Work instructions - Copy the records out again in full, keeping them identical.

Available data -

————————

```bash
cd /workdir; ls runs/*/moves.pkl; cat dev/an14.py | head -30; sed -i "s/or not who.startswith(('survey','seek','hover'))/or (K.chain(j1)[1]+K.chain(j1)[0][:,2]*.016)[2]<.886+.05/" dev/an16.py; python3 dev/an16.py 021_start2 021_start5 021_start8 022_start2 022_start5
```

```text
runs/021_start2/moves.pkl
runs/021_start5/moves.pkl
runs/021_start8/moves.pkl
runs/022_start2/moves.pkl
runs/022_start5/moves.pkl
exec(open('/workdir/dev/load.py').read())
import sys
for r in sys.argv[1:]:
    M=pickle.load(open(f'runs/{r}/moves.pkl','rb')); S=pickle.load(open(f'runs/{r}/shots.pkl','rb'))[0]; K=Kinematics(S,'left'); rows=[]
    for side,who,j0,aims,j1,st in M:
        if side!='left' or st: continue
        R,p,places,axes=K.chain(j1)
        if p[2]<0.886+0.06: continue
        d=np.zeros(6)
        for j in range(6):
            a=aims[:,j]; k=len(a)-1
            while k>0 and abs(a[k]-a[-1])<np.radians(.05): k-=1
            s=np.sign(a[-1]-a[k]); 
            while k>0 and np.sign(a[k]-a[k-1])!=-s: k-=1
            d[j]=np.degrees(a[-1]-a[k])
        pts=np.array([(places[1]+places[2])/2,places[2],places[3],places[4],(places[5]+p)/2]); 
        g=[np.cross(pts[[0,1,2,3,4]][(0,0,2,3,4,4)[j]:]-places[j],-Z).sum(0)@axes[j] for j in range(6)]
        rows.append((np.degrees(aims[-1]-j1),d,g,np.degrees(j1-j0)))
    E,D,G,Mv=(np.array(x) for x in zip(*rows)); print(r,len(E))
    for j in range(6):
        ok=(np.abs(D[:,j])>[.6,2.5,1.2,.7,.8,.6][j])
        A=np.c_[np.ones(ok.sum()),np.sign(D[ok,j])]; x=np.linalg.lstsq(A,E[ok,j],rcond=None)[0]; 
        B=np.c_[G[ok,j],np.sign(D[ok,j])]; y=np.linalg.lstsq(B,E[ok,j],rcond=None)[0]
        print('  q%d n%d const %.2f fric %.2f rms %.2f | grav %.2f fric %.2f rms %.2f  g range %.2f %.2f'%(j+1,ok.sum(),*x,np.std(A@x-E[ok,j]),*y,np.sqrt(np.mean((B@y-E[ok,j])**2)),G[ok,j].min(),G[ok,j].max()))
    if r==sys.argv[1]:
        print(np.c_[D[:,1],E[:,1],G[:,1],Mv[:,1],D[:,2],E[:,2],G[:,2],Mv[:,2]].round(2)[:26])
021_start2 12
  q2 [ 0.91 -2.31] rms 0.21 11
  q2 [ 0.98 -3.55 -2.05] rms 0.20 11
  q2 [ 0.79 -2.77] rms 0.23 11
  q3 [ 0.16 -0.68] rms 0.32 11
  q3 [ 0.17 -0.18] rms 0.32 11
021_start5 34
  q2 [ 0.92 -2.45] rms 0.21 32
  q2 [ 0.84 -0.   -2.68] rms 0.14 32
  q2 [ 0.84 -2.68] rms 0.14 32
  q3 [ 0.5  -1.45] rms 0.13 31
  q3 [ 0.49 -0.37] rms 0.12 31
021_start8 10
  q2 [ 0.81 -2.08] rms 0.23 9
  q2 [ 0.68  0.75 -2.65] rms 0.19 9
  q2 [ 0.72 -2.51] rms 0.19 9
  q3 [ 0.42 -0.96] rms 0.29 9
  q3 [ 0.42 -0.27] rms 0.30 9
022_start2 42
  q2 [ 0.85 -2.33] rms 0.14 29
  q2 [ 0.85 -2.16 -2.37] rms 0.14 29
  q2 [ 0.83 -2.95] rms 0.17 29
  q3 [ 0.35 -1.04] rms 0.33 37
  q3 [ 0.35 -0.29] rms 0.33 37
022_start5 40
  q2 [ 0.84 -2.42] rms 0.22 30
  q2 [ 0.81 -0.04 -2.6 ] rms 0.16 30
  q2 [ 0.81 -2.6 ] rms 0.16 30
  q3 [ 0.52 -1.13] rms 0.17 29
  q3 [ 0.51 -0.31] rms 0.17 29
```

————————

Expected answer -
```bash
cd /workdir; ls runs/*/moves.pkl; cat dev/an14.py | head -30; sed -i "s/or not who.startswith(('survey','seek','hover'))/or (K.chain(j1)[1]+K.chain(j1)[0][:,2]*.016)[2]<.886+.05/" dev/an16.py; python3 dev/an16.py 021_start2 021_start5 021_start8 022_start2 022_start5
```

```text
runs/021_start2/moves.pkl
runs/021_start5/moves.pkl
runs/021_start8/moves.pkl
runs/022_start2/moves.pkl
runs/022_start5/moves.pkl
exec(open('/workdir/dev/load.py').read())
import sys
for r in sys.argv[1:]:
    M=pickle.load(open(f'runs/{r}/moves.pkl','rb')); S=pickle.load(open(f'runs/{r}/shots.pkl','rb'))[0]; K=Kinematics(S,'left'); rows=[]
    for side,who,j0,aims,j1,st in M:
        if side!='left' or st: continue
        R,p,places,axes=K.chain(j1)
        if p[2]<0.886+0.06: continue
        d=np.zeros(6)
        for j in range(6):
            a=aims[:,j]; k=len(a)-1
            while k>0 and abs(a[k]-a[-1])<np.radians(.05): k-=1
            s=np.sign(a[-1]-a[k]); 
            while k>0 and np.sign(a[k]-a[k-1])!=-s: k-=1
            d[j]=np.degrees(a[-1]-a[k])
        pts=np.array([(places[1]+places[2])/2,places[2],places[3],places[4],(places[5]+p)/2]); 
        g=[np.cross(pts[[0,1,2,3,4]][(0,0,2,3,4,4)[j]:]-places[j],-Z).sum(0)@axes[j] for j in range(6)]
        rows.append((np.degrees(aims[-1]-j1),d,g,np.degrees(j1-j0)))
    E,D,G,Mv=(np.array(x) for x in zip(*rows)); print(r,len(E))
    for j in range(6):
        ok=(np.abs(D[:,j])>[.6,2.5,1.2,.7,.8,.6][j])
        A=np.c_[np.ones(ok.sum()),np.sign(D[ok,j])]; x=np.linalg.lstsq(A,E[ok,j],rcond=None)[0]; 
        B=np.c_[G[ok,j],np.sign(D[ok,j])]; y=np.linalg.lstsq(B,E[ok,j],rcond=None)[0]
        print('  q%d n%d const %.2f fric %.2f rms %.2f | grav %.2f fric %.2f rms %.2f  g range %.2f %.2f'%(j+1,ok.sum(),*x,np.std(A@x-E[ok,j]),*y,np.sqrt(np.mean((B@y-E[ok,j])**2)),G[ok,j].min(),G[ok,j].max()))
    if r==sys.argv[1]:
        print(np.c_[D[:,1],E[:,1],G[:,1],Mv[:,1],D[:,2],E[:,2],G[:,2],Mv[:,2]].round(2)[:26])
021_start2 12
  q2 [ 0.91 -2.31] rms 0.21 11
  q2 [ 0.98 -3.55 -2.05] rms 0.20 11
  q2 [ 0.79 -2.77] rms 0.23 11
  q3 [ 0.16 -0.68] rms 0.32 11
  q3 [ 0.17 -0.18] rms 0.32 11
021_start5 34
  q2 [ 0.92 -2.45] rms 0.21 32
  q2 [ 0.84 -0.   -2.68] rms 0.14 32
  q2 [ 0.84 -2.68] rms 0.14 32
  q3 [ 0.5  -1.45] rms 0.13 31
  q3 [ 0.49 -0.37] rms 0.12 31
021_start8 10
  q2 [ 0.81 -2.08] rms 0.23 9
  q2 [ 0.68  0.75 -2.65] rms 0.19 9
  q2 [ 0.72 -2.51] rms 0.19 9
  q3 [ 0.42 -0.96] rms 0.29 9
  q3 [ 0.42 -0.27] rms 0.30 9
022_start2 42
  q2 [ 0.85 -2.33] rms 0.14 29
  q2 [ 0.85 -2.16 -2.37] rms 0.14 29
  q2 [ 0.83 -2.95] rms 0.17 29
  q3 [ 0.35 -1.04] rms 0.33 37
  q3 [ 0.35 -0.29] rms 0.33 37
022_start5 40
  q2 [ 0.84 -2.42] rms 0.22 30
  q2 [ 0.81 -0.04 -2.6 ] rms 0.16 30
  q2 [ 0.81 -2.6 ] rms 0.16 30
  q3 [ 0.52 -1.13] rms 0.17 29
  q3 [ 0.51 -0.31] rms 0.17 29
```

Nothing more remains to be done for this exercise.